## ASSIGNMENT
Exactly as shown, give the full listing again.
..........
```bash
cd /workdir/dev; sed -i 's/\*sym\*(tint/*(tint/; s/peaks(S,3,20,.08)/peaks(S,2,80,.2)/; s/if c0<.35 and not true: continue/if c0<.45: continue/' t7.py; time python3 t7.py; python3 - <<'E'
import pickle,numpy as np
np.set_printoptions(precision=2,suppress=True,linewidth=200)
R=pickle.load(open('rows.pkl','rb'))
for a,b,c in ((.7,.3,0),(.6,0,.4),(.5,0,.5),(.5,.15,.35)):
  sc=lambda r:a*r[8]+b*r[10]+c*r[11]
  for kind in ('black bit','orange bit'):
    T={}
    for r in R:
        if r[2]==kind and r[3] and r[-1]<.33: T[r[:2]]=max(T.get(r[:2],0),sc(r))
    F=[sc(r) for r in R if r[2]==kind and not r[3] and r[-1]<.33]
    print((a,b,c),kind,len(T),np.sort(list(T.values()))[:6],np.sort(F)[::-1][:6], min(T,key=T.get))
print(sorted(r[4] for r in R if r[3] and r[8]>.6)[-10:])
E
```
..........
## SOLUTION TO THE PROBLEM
```bash
cd /workdir/dev; sed -i 's/\*sym\*(tint/*(tint/; s/peaks(S,3,20,.08)/peaks(S,2,80,.2)/; s/if c0<.35 and not true: continue/if c0<.45: continue/' t7.py; time python3 t7.py; python3 - <<'E'
import pickle,numpy as np
np.set_printoptions(precision=2,suppress=True,linewidth=200)
R=pickle.load(open('rows.pkl','rb'))
for a,b,c in ((.7,.3,0),(.6,0,.4),(.5,0,.5),(.5,.15,.35)):
  sc=lambda r:a*r[8]+b*r[10]+c*r[11]
  for kind in ('black bit','orange bit'):
    T={}
    for r in R:
        if r[2]==kind and r[3] and r[-1]<.33: T[r[:2]]=max(T.get(r[:2],0),sc(r))
    F=[sc(r) for r in R if r[2]==kind and not r[3] and r[-1]<.33]
    print((a,b,c),kind,len(T),np.sort(list(T.values()))[:6],np.sort(F)[::-1][:6], min(T,key=T.get))
print(sorted(r[4] for r in R if r[3] and r[8]>.6)[-10:])
E
```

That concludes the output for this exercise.